Com algum atraso, o tradicional post de dicas da Mostra.

Este ano a Mostra está com um grupo maior que o habitual de retrospectivas, a maior sendo a do Wajda, mas a também uma retrospectiva do Bellocchio e outra do Friedkin, além de ciclos em homenagem ao Kieslowski e Jamursch. Acho que todas elas têm seu interesse.   Nas maiores eu diria que os filmes da década de 50 são os mais imperdíveis do Wajda (apesar de serem também alguns dos mais manjados). Do Bellocchio, De Punhos Fechados são incríveis apesar de que foram exibidos na Mostra em 2007 acho, mas também não deixaria escapar A Hora da Religião um dos melhores filmes do mundo e que segue pouco conhecido. A do Friedkin já é menor e inclui os 5 longas do período mais famoso dele mas daria particular atenção a O Comboio do Medo, seu remake maldito de O Salário do Medo que parece finalmente começar a ser recuperado nos últimos anos e Viver e Morrer em Los Angeles, um dos melhores filmes americanos dos  anos 80. A não perder também a exibição de O Quarto Homem, um dos melhores filmes da fase holandesa do Paul Verhoeven. Não se esqueçam também da sessão de curtas do Aloysio Raulino, que além de ser um dos melhores fotógrafos foi um curta metragista documental notável. Lacriminosa e O Porto de Santos estão sem dúvidas entre os melhore filmes brasileiros de qualquer duração.

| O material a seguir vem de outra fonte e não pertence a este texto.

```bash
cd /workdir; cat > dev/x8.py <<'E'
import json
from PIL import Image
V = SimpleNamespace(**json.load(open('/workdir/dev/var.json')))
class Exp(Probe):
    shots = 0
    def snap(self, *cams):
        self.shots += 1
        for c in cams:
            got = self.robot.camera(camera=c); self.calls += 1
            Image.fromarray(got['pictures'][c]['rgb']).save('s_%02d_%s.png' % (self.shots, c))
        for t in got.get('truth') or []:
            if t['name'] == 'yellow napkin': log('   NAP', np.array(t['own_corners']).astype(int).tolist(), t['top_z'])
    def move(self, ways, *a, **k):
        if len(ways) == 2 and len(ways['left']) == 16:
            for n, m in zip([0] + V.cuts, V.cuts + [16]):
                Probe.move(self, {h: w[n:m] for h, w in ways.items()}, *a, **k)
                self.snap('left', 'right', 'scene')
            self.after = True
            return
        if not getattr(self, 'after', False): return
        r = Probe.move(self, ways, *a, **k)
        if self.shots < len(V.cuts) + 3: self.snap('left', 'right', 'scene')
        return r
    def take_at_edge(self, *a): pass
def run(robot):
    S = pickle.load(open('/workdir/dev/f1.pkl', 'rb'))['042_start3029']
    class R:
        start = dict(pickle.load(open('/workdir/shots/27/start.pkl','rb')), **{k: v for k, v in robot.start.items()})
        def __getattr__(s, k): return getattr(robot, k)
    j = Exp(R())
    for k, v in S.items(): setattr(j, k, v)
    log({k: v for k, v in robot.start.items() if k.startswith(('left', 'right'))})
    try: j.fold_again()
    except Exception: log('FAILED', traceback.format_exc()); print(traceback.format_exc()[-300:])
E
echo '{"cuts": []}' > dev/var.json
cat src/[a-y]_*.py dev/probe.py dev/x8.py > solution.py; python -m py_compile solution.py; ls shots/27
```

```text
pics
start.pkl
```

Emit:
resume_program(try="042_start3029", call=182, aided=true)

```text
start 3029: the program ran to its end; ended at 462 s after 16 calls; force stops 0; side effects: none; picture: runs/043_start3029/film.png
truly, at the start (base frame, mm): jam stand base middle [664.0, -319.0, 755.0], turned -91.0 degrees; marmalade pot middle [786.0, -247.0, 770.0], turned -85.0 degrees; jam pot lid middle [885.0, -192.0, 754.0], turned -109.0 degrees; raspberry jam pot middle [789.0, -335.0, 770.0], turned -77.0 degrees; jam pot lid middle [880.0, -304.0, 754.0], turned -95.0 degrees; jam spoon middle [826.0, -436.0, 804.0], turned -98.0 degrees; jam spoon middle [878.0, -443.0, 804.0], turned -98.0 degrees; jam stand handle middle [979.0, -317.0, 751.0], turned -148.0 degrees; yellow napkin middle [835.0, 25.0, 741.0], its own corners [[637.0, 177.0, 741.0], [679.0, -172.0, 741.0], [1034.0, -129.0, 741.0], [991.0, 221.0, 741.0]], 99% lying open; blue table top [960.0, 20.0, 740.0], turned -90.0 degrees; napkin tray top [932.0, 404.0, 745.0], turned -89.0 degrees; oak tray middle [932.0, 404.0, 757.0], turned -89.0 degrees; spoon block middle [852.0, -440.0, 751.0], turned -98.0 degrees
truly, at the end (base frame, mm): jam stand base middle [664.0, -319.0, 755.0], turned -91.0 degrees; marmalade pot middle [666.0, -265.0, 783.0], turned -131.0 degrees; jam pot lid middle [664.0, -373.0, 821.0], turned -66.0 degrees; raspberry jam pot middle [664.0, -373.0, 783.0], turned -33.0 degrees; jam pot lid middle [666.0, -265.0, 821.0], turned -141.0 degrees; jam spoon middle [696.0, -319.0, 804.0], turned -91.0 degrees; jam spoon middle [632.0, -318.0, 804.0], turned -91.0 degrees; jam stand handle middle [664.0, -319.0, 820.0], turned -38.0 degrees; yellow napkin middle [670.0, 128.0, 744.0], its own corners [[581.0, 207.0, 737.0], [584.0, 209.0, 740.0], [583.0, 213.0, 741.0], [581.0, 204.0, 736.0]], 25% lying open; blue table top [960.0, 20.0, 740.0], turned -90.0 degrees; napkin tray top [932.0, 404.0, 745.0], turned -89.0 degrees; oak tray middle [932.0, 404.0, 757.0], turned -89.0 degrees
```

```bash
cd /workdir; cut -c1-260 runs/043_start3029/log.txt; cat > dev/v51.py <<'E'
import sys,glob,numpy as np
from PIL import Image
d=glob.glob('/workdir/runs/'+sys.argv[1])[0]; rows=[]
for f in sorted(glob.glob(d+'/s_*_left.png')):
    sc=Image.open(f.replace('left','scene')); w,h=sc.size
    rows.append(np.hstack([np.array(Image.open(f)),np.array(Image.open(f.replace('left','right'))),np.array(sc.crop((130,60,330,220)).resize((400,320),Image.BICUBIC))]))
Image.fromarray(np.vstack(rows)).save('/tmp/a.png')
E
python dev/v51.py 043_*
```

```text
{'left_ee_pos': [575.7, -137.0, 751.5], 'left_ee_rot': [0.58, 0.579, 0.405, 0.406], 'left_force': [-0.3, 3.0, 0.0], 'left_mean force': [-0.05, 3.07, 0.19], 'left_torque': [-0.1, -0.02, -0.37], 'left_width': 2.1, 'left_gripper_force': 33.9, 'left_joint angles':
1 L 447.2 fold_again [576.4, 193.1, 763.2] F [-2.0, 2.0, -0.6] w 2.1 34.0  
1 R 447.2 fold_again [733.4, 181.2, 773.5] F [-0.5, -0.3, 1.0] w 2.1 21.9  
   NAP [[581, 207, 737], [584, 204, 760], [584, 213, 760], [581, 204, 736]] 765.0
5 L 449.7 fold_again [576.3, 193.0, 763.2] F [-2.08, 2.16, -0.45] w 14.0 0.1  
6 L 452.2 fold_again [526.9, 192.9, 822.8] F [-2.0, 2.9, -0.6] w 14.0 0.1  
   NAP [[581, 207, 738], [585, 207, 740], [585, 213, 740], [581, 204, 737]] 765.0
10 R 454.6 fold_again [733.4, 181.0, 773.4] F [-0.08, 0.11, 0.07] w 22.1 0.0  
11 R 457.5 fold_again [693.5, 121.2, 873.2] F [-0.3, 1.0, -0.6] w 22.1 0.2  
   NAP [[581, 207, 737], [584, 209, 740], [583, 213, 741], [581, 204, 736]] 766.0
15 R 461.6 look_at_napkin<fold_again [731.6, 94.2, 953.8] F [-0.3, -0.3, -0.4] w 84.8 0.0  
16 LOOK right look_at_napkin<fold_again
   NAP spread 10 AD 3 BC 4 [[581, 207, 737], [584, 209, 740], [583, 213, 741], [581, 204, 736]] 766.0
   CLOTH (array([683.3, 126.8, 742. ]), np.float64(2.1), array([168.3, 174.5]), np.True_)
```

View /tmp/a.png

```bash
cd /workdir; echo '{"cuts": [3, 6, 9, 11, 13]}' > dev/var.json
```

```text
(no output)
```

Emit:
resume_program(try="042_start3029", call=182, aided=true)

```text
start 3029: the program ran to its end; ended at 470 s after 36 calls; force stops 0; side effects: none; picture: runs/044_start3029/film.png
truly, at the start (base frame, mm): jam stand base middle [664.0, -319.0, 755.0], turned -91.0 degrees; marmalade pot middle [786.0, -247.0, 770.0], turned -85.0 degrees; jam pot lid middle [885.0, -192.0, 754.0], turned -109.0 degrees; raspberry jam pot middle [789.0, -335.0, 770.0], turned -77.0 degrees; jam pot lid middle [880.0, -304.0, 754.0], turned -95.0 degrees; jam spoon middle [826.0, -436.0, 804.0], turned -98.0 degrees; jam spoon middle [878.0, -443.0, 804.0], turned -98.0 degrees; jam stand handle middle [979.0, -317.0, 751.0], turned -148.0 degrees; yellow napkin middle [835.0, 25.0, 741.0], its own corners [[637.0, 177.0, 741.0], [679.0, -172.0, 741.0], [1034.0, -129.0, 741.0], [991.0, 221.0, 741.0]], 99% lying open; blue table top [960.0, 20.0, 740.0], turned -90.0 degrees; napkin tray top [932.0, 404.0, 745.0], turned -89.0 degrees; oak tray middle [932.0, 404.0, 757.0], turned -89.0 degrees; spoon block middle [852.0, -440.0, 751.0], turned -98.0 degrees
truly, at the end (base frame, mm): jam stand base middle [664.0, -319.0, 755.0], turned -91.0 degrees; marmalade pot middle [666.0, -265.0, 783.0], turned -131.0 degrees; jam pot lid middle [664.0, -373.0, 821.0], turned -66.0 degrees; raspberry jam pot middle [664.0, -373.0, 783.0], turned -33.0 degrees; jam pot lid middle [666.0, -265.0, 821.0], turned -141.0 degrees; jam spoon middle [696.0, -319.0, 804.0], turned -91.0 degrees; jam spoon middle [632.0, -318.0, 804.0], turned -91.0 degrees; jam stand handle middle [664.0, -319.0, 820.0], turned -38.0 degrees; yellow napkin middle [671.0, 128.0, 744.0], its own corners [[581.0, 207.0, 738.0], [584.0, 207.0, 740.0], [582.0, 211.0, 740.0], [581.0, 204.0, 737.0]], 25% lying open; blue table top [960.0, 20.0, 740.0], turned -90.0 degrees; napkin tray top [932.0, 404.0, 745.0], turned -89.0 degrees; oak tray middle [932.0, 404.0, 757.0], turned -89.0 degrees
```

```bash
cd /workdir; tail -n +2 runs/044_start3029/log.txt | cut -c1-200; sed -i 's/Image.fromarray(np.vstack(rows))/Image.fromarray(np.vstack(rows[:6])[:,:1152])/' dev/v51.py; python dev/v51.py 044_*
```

Muitos veem reclamando da seleção da Mostra e do sempre detestado ineditismo. De fato, creio que esta é a Mostra com menos filmes de medalhão que eu me lembro e com relativamente poucos filmes premiados nos três grandes festivais europeus. Por outro lado, a Mostra tem um número bem razoável de filmes menos badalados interessantes (algo no qual o Rio este ano deixou a desejar). Acho que idealmente em Festivais panorâmicos que são menos baseados num recorte curatiorial do que numa tentativa de apresentar uma visão ampla do ano, um equilíbrio nestes dois polos é fundamental e creio que 2016 termina deixando a desejar nos grandes festivais do fim de ano.

Listo os filmes novos em 3 listas separadas. A primeira é dos grandes destaques. Depois uma segunda lista de filmes de cineastas cujo trabalho me interessa bastante, depois uma última lista com filmes que também me chamam a atenção ou porque já vi outros trabalhos bons dos cineastas (mas um pouco menos do que a lista B) ou porque li elogios de pessoas que levo em conta.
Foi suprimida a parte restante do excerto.